Эффективно функционировали радиослужбы австро-германцев и в период отступления русских армий летом 1915 года. «Радиослужба, авиация и агентура, — хвастал Ронге, — образцово вели общую работу и дали командованию полную ориентировку в группировках сил противника и в направлении их отхода. 23 августа было дешифровано 52 радиограммы противника. За победным шествием в направлении Брест-Литовска следовал майор Покорный со своей радиоразведкой…»[8].

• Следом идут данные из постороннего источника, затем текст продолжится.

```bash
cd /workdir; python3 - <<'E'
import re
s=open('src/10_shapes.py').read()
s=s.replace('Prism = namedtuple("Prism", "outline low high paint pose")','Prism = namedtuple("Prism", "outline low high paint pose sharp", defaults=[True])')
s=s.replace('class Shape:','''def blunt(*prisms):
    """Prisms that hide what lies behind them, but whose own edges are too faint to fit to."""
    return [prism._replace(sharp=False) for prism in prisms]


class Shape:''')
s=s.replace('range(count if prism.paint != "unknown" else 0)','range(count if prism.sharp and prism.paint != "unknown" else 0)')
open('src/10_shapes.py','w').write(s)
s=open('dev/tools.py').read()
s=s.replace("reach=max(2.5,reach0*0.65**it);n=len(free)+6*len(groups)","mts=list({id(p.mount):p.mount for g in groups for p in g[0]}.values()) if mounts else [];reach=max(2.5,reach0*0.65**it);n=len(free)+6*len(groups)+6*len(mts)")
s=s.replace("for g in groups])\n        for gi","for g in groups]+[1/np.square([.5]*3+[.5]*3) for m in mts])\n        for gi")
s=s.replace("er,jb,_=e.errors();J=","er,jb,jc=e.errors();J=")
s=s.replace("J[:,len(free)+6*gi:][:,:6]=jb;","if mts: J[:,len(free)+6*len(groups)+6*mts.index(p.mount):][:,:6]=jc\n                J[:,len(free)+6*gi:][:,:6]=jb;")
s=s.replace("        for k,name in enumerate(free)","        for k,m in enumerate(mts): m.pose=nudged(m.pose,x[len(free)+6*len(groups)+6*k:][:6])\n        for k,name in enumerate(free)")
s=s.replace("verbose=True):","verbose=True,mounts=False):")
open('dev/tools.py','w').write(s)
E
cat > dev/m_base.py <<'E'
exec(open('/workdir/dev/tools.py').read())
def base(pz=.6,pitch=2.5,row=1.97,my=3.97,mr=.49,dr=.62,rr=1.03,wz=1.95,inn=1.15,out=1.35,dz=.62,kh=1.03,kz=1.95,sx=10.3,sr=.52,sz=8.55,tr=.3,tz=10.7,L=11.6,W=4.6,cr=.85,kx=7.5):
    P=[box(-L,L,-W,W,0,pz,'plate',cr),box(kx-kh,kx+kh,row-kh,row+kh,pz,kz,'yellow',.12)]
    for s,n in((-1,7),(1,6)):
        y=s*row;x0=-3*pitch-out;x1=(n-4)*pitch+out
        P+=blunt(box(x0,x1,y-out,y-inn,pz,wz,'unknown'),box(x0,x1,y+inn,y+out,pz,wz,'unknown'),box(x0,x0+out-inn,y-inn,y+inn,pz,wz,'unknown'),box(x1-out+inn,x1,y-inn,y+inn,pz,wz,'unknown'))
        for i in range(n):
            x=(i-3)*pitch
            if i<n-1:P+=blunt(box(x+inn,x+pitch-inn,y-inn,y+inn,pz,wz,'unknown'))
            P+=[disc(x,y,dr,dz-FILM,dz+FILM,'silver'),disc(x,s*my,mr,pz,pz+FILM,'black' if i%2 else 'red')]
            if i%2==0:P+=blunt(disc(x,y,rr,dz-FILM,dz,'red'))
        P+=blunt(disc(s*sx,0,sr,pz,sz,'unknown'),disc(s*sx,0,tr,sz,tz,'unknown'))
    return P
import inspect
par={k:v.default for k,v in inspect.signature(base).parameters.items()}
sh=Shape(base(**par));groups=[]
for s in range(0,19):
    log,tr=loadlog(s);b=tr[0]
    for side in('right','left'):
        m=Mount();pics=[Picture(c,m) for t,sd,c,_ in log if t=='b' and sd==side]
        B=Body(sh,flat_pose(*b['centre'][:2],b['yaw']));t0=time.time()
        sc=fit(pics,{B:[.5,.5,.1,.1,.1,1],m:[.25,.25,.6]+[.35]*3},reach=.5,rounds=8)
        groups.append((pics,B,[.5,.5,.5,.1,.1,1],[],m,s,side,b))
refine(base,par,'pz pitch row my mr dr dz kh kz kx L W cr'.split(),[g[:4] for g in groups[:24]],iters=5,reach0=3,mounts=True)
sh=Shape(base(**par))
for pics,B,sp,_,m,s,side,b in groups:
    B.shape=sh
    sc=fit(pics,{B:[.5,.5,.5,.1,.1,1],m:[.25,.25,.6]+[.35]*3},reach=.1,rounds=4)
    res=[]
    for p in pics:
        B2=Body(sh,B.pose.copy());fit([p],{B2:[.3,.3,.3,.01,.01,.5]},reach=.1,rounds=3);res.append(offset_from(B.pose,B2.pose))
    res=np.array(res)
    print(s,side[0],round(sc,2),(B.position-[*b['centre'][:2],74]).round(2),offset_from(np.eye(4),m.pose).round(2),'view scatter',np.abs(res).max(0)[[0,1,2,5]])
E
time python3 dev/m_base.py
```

В ходе успешных для нас осенних боёв (операции на Серете и у Луцка) готовилось контрнаступление, так как нажим австрийцев угрожал г. Ровно. По данным М. Ронге, они установили с помощью радио переброску находившегося в резерве нашего 30-го корпуса для поддержки правого фланга. Австрийский специалист свидетельствовал: «Наше радиоподслушивание своевременно дало сведения о переброске 33-го корпуса, и можно было предполагать, что 13 сентября он перейдет в наступление. 33-й корпус нанес удар в наш левый фланг, и русские опять продвинулись до Стыри, но быстро отошли назад, когда обнаружилось наступление германской армии из-за Полесья во фланг русским. Русские решили увлечь за собой преследующего противника на свои прежние позиции с тем, чтобы потом ударить ему во фланг группой, подготовленной для этой цели в Полесье. Этот план разрушила наша радиослужба, разоблачившая русские намерения»[9]. Вместе с тем осенние операции войск русского Юго-Западного фронта помимо стабилизирующего воздействия на общую обстановку привели к тому, что, по свидетельству М. Ронге, «результаты наступления на Ровно заставили нас изменить план действий против Сербии»[10].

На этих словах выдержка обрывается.